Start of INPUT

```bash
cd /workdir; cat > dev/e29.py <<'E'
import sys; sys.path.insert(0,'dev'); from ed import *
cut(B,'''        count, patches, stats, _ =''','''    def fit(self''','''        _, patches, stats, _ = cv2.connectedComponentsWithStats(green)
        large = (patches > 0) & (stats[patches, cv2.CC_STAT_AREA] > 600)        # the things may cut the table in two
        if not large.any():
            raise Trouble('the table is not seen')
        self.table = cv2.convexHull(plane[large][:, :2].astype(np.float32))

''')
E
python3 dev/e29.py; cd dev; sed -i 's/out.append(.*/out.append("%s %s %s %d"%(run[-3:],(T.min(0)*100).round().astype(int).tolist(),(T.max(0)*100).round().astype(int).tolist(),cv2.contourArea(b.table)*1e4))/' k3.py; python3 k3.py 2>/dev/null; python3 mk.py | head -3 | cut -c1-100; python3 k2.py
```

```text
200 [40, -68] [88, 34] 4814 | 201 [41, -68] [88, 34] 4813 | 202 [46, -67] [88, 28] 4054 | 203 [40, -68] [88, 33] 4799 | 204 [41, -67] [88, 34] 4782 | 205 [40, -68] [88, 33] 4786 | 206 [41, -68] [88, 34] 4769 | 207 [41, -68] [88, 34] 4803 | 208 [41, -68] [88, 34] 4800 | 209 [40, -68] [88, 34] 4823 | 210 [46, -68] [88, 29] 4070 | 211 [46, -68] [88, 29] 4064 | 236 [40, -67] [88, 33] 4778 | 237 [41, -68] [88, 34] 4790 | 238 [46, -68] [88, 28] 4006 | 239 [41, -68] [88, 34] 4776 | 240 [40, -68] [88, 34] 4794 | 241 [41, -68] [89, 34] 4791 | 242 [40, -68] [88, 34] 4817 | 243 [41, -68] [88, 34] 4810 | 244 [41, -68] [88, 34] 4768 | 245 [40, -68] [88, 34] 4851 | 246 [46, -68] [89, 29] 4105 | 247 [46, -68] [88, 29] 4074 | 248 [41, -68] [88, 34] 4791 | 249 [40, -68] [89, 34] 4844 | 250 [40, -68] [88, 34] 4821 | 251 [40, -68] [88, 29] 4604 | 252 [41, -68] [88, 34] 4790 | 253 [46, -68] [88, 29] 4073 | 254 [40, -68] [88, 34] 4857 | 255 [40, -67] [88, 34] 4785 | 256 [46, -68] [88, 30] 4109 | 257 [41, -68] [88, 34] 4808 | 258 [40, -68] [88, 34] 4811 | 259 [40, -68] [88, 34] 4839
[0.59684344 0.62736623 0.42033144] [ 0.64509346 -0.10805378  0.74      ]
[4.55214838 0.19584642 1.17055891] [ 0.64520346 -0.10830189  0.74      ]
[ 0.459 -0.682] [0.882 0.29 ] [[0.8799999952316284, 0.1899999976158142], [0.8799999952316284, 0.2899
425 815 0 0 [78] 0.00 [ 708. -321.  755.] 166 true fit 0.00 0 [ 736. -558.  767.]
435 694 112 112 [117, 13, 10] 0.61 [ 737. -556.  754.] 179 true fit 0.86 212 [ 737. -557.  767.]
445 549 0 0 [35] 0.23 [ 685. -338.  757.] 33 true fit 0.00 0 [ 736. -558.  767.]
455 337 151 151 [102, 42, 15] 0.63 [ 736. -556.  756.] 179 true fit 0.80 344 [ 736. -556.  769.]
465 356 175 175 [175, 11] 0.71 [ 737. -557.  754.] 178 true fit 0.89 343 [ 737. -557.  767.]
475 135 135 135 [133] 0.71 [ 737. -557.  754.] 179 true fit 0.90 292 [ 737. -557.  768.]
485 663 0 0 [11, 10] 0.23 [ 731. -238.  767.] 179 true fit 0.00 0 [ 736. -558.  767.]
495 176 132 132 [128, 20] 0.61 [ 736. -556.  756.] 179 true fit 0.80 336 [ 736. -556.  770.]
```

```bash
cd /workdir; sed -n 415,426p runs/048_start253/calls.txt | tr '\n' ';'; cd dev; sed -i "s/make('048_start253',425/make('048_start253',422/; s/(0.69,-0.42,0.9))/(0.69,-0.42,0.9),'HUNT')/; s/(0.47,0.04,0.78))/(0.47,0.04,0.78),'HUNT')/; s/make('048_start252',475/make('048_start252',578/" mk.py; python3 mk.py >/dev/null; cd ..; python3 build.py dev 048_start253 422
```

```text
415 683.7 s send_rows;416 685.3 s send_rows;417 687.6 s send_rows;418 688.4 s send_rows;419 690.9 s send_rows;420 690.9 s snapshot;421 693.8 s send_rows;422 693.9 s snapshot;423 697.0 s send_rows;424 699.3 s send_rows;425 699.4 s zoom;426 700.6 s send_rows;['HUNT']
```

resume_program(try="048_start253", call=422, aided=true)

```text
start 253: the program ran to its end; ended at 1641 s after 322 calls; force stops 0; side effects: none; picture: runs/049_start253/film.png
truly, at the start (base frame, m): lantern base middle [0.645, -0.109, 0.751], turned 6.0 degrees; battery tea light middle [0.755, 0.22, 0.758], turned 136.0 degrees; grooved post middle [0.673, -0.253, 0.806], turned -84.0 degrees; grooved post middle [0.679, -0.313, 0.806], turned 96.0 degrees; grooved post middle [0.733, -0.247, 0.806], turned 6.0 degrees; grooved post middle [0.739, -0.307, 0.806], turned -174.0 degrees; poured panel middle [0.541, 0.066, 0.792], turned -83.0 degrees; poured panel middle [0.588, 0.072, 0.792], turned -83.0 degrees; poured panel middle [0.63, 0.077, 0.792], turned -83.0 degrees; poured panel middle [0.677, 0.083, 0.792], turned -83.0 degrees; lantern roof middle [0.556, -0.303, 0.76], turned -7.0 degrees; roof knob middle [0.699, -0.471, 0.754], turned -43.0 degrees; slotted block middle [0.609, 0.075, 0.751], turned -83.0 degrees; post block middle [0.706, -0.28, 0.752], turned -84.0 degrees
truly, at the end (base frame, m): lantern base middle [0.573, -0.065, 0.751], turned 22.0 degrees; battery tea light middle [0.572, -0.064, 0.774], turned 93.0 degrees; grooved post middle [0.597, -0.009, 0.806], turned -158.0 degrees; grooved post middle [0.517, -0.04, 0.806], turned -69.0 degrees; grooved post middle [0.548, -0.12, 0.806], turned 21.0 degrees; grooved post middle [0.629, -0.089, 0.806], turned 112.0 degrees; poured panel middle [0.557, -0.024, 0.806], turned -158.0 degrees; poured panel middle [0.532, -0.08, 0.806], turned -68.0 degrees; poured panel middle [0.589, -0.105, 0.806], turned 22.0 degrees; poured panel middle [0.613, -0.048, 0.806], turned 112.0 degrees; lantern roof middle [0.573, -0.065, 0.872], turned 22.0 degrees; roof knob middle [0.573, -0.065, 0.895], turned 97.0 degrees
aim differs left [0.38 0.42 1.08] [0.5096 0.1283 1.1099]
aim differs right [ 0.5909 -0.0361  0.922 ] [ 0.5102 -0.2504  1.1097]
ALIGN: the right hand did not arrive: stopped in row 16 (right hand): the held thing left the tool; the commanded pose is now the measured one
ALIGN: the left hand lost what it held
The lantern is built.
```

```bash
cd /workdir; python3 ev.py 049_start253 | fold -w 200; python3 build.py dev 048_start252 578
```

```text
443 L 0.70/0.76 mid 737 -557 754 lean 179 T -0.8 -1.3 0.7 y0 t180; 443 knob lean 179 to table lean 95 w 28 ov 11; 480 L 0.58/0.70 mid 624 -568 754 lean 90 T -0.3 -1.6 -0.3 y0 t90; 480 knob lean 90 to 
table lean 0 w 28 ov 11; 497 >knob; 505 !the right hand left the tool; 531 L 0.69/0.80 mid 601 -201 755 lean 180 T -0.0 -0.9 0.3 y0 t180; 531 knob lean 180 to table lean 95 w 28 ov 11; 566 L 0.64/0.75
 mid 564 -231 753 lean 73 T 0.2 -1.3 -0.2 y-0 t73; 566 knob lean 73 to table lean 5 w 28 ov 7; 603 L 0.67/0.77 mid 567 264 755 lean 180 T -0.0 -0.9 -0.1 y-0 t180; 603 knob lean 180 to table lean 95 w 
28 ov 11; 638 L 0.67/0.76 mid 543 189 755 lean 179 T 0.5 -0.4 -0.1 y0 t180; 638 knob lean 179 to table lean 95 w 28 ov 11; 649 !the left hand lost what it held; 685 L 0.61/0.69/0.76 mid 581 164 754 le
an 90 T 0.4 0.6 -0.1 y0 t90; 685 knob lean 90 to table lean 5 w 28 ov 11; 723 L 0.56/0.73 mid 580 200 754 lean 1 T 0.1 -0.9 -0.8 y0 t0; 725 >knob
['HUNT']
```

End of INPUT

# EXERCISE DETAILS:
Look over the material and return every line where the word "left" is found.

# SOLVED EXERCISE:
aim differs left [0.38 0.42 1.08] [0.5096 0.1283 1.1099]
ALIGN: the right hand did not arrive: stopped in row 16 (right hand): the held thing left the tool; the commanded pose is now the measured one
ALIGN: the left hand lost what it held
table lean 0 w 28 ov 11; 497 >knob; 505 !the right hand left the tool; 531 L 0.69/0.80 mid 601 -201 755 lean 180 T -0.0 -0.9 0.3 y0 t180; 531 knob lean 180 to table lean 95 w 28 ov 11; 566 L 0.64/0.75
28 ov 11; 638 L 0.67/0.76 mid 543 189 755 lean 179 T 0.5 -0.4 -0.1 y0 t180; 638 knob lean 179 to table lean 95 w 28 ov 11; 649 !the left hand lost what it held; 685 L 0.61/0.69/0.76 mid 581 164 754 le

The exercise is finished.